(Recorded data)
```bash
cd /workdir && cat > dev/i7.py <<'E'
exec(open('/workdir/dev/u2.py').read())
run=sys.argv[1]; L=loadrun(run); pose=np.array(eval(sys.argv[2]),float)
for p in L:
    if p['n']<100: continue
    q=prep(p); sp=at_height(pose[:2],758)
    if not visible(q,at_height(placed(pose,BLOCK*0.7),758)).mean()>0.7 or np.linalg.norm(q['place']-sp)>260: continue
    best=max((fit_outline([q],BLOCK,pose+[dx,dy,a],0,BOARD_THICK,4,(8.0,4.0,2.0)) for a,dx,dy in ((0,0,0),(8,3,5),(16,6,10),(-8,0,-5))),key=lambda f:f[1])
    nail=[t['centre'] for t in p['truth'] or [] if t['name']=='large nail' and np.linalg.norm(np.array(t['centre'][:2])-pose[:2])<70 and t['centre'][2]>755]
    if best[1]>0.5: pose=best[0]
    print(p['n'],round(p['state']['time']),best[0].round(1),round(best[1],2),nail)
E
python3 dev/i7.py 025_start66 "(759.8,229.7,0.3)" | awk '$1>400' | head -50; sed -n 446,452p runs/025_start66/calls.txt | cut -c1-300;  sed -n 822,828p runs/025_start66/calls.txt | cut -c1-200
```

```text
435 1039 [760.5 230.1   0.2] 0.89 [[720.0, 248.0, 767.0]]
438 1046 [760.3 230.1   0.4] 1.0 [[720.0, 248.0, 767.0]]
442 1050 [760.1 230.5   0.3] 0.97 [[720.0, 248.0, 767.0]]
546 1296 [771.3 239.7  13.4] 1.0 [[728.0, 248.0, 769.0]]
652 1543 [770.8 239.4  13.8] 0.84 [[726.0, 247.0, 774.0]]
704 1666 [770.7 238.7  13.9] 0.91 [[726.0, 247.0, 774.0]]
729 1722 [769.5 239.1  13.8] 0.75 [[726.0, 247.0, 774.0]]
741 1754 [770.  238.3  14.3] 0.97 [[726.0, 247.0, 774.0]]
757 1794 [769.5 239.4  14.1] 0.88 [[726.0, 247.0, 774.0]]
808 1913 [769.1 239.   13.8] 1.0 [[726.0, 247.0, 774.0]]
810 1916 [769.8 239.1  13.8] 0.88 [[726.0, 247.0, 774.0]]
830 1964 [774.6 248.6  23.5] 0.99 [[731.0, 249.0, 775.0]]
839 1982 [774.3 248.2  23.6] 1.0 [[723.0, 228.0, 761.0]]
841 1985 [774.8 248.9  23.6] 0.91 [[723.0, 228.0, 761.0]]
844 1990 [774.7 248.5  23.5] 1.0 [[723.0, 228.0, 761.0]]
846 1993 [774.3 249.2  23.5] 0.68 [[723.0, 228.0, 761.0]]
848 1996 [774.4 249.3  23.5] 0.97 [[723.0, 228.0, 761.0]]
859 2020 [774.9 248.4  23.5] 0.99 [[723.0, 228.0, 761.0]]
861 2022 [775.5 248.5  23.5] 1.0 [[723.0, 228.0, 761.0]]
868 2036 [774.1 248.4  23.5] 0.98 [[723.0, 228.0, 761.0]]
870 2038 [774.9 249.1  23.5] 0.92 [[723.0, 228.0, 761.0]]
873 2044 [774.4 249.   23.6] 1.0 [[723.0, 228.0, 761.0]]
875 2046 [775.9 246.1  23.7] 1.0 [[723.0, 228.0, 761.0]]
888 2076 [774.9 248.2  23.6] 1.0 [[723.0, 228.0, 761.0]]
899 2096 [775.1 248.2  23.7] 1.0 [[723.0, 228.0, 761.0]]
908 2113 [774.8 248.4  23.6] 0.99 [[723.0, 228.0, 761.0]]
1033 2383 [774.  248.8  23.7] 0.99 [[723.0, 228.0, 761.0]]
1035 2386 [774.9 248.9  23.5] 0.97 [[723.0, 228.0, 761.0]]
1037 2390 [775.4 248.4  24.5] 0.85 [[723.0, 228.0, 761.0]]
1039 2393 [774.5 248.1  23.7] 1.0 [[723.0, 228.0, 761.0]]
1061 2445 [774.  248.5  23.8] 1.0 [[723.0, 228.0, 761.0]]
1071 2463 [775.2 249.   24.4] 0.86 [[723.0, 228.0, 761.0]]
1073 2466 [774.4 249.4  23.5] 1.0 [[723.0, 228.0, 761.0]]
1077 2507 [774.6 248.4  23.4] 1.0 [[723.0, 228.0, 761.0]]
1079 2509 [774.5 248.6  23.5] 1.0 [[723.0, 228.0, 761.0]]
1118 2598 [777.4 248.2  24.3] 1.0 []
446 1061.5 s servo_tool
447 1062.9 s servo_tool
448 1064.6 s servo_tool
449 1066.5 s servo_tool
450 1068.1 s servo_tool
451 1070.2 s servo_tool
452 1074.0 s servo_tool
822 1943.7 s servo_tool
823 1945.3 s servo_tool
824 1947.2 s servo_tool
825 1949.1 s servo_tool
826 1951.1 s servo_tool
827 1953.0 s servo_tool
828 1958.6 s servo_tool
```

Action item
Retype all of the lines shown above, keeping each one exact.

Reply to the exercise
```bash
cd /workdir && cat > dev/i7.py <<'E'
exec(open('/workdir/dev/u2.py').read())
run=sys.argv[1]; L=loadrun(run); pose=np.array(eval(sys.argv[2]),float)
for p in L:
    if p['n']<100: continue
    q=prep(p); sp=at_height(pose[:2],758)
    if not visible(q,at_height(placed(pose,BLOCK*0.7),758)).mean()>0.7 or np.linalg.norm(q['place']-sp)>260: continue
    best=max((fit_outline([q],BLOCK,pose+[dx,dy,a],0,BOARD_THICK,4,(8.0,4.0,2.0)) for a,dx,dy in ((0,0,0),(8,3,5),(16,6,10),(-8,0,-5))),key=lambda f:f[1])
    nail=[t['centre'] for t in p['truth'] or [] if t['name']=='large nail' and np.linalg.norm(np.array(t['centre'][:2])-pose[:2])<70 and t['centre'][2]>755]
    if best[1]>0.5: pose=best[0]
    print(p['n'],round(p['state']['time']),best[0].round(1),round(best[1],2),nail)
E
python3 dev/i7.py 025_start66 "(759.8,229.7,0.3)" | awk '$1>400' | head -50; sed -n 446,452p runs/025_start66/calls.txt | cut -c1-300;  sed -n 822,828p runs/025_start66/calls.txt | cut -c1-200
```

```text
435 1039 [760.5 230.1   0.2] 0.89 [[720.0, 248.0, 767.0]]
438 1046 [760.3 230.1   0.4] 1.0 [[720.0, 248.0, 767.0]]
442 1050 [760.1 230.5   0.3] 0.97 [[720.0, 248.0, 767.0]]
546 1296 [771.3 239.7  13.4] 1.0 [[728.0, 248.0, 769.0]]
652 1543 [770.8 239.4  13.8] 0.84 [[726.0, 247.0, 774.0]]
704 1666 [770.7 238.7  13.9] 0.91 [[726.0, 247.0, 774.0]]
729 1722 [769.5 239.1  13.8] 0.75 [[726.0, 247.0, 774.0]]
741 1754 [770.  238.3  14.3] 0.97 [[726.0, 247.0, 774.0]]
757 1794 [769.5 239.4  14.1] 0.88 [[726.0, 247.0, 774.0]]
808 1913 [769.1 239.   13.8] 1.0 [[726.0, 247.0, 774.0]]
810 1916 [769.8 239.1  13.8] 0.88 [[726.0, 247.0, 774.0]]
830 1964 [774.6 248.6  23.5] 0.99 [[731.0, 249.0, 775.0]]
839 1982 [774.3 248.2  23.6] 1.0 [[723.0, 228.0, 761.0]]
841 1985 [774.8 248.9  23.6] 0.91 [[723.0, 228.0, 761.0]]
844 1990 [774.7 248.5  23.5] 1.0 [[723.0, 228.0, 761.0]]
846 1993 [774.3 249.2  23.5] 0.68 [[723.0, 228.0, 761.0]]
848 1996 [774.4 249.3  23.5] 0.97 [[723.0, 228.0, 761.0]]
859 2020 [774.9 248.4  23.5] 0.99 [[723.0, 228.0, 761.0]]
861 2022 [775.5 248.5  23.5] 1.0 [[723.0, 228.0, 761.0]]
868 2036 [774.1 248.4  23.5] 0.98 [[723.0, 228.0, 761.0]]
870 2038 [774.9 249.1  23.5] 0.92 [[723.0, 228.0, 761.0]]
873 2044 [774.4 249.   23.6] 1.0 [[723.0, 228.0, 761.0]]
875 2046 [775.9 246.1  23.7] 1.0 [[723.0, 228.0, 761.0]]
888 2076 [774.9 248.2  23.6] 1.0 [[723.0, 228.0, 761.0]]
899 2096 [775.1 248.2  23.7] 1.0 [[723.0, 228.0, 761.0]]
908 2113 [774.8 248.4  23.6] 0.99 [[723.0, 228.0, 761.0]]
1033 2383 [774.  248.8  23.7] 0.99 [[723.0, 228.0, 761.0]]
1035 2386 [774.9 248.9  23.5] 0.97 [[723.0, 228.0, 761.0]]
1037 2390 [775.4 248.4  24.5] 0.85 [[723.0, 228.0, 761.0]]
1039 2393 [774.5 248.1  23.7] 1.0 [[723.0, 228.0, 761.0]]
1061 2445 [774.  248.5  23.8] 1.0 [[723.0, 228.0, 761.0]]
1071 2463 [775.2 249.   24.4] 0.86 [[723.0, 228.0, 761.0]]
1073 2466 [774.4 249.4  23.5] 1.0 [[723.0, 228.0, 761.0]]
1077 2507 [774.6 248.4  23.4] 1.0 [[723.0, 228.0, 761.0]]
1079 2509 [774.5 248.6  23.5] 1.0 [[723.0, 228.0, 761.0]]
1118 2598 [777.4 248.2  24.3] 1.0 []
446 1061.5 s servo_tool
447 1062.9 s servo_tool
448 1064.6 s servo_tool
449 1066.5 s servo_tool
450 1068.1 s servo_tool
451 1070.2 s servo_tool
452 1074.0 s servo_tool
822 1943.7 s servo_tool
823 1945.3 s servo_tool
824 1947.2 s servo_tool
825 1949.1 s servo_tool
826 1951.1 s servo_tool
827 1953.0 s servo_tool
828 1958.6 s servo_tool
```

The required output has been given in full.